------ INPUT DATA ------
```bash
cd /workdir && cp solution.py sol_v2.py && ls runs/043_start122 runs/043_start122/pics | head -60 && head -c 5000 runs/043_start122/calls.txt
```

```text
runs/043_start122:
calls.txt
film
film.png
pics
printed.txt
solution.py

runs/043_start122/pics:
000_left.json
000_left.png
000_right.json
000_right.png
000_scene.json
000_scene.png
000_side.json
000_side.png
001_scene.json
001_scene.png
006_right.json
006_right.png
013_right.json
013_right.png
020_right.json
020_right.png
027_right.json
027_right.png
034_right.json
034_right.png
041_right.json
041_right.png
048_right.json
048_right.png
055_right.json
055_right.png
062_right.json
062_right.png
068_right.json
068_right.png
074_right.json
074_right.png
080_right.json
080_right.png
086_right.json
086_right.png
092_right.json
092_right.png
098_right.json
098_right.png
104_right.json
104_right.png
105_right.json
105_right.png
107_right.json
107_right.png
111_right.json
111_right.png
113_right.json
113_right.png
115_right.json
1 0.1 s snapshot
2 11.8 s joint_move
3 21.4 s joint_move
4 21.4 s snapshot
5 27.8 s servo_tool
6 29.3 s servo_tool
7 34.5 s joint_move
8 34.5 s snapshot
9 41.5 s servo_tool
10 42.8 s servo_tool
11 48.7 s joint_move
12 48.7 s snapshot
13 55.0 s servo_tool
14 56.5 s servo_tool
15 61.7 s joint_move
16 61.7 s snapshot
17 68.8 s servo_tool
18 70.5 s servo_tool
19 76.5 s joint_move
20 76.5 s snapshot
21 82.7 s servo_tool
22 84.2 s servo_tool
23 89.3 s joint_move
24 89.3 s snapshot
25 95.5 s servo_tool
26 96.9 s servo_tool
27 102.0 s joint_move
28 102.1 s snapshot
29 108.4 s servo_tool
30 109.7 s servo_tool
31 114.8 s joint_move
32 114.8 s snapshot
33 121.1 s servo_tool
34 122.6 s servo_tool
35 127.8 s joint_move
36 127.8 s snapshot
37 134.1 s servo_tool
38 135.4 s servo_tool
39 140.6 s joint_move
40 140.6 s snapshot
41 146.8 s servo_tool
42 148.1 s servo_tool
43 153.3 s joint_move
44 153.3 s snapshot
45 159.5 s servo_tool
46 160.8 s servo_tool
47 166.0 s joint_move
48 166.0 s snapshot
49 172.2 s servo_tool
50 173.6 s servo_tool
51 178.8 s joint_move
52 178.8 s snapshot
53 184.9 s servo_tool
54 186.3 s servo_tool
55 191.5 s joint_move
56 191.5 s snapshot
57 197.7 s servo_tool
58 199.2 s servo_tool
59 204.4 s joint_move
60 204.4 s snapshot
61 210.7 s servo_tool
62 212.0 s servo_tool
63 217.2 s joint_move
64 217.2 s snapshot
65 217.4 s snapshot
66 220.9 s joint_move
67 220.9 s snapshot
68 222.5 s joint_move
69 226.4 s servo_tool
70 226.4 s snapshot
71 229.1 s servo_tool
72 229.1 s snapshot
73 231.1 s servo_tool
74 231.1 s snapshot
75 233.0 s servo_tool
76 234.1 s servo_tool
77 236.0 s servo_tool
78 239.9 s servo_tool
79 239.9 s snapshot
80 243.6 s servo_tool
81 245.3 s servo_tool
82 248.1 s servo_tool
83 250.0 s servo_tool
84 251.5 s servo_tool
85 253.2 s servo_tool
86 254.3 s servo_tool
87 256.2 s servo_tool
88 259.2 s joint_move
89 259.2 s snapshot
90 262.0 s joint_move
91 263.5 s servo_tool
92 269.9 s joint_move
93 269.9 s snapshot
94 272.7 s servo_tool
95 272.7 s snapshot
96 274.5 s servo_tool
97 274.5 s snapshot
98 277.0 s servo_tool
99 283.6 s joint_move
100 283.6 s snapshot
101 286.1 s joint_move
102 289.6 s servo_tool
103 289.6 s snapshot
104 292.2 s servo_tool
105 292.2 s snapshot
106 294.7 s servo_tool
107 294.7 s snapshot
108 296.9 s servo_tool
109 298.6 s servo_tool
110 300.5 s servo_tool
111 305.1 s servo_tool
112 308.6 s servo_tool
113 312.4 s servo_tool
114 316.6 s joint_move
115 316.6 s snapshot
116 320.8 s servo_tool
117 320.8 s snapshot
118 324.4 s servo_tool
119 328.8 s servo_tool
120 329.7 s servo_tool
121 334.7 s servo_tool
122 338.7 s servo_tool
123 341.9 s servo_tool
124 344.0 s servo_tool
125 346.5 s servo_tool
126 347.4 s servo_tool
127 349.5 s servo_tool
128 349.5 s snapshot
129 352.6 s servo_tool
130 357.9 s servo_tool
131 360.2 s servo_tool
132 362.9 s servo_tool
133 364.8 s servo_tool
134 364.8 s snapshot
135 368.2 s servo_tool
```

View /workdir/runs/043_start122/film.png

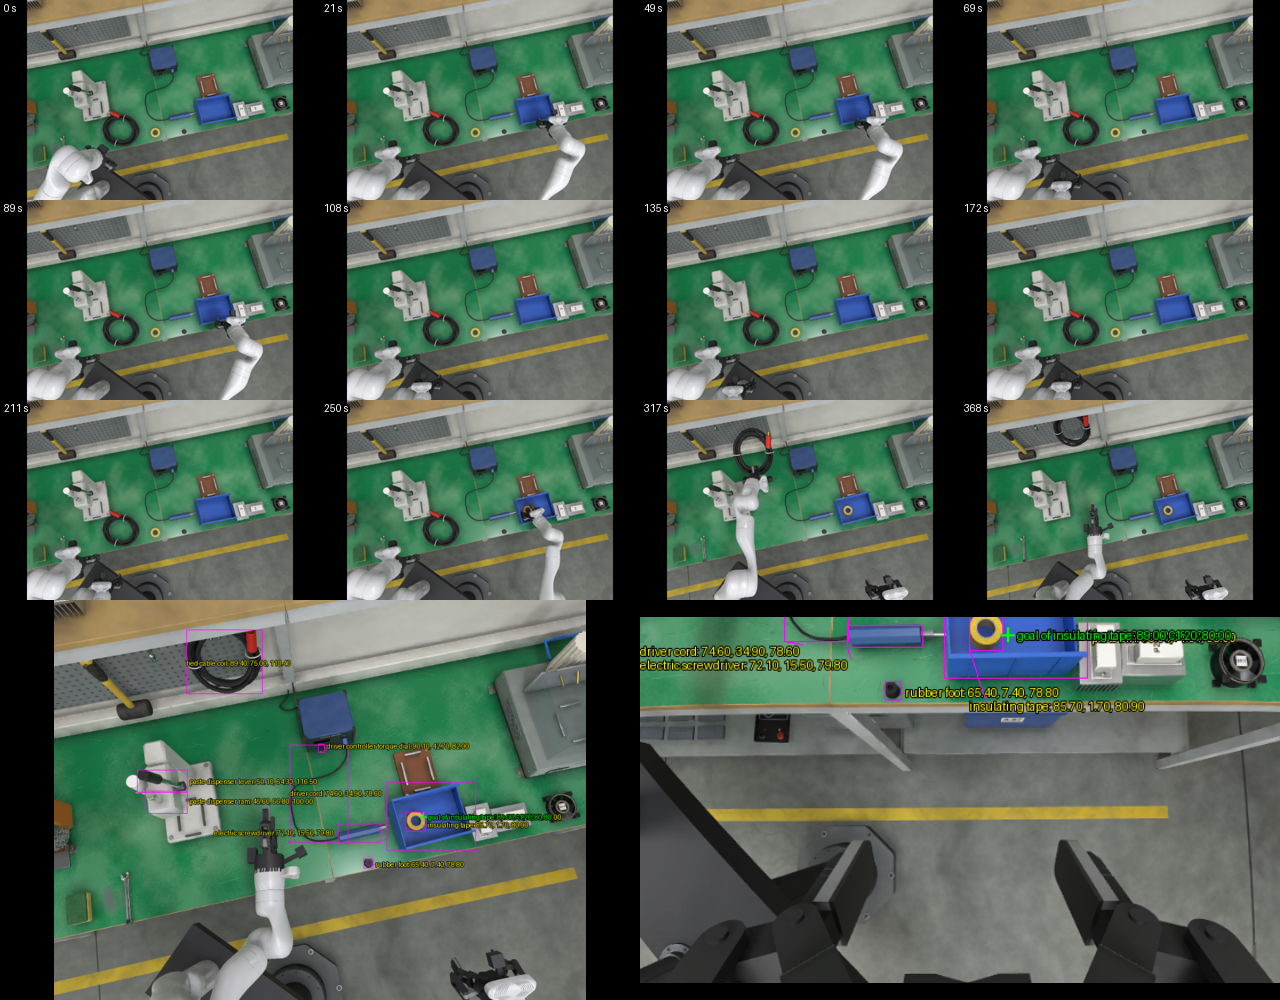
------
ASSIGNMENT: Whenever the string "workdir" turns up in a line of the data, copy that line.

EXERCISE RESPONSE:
cd /workdir && cp solution.py sol_v2.py && ls runs/043_start122 runs/043_start122/pics | head -60 && head -c 5000 runs/043_start122/calls.txt
View /workdir/runs/043_start122/film.png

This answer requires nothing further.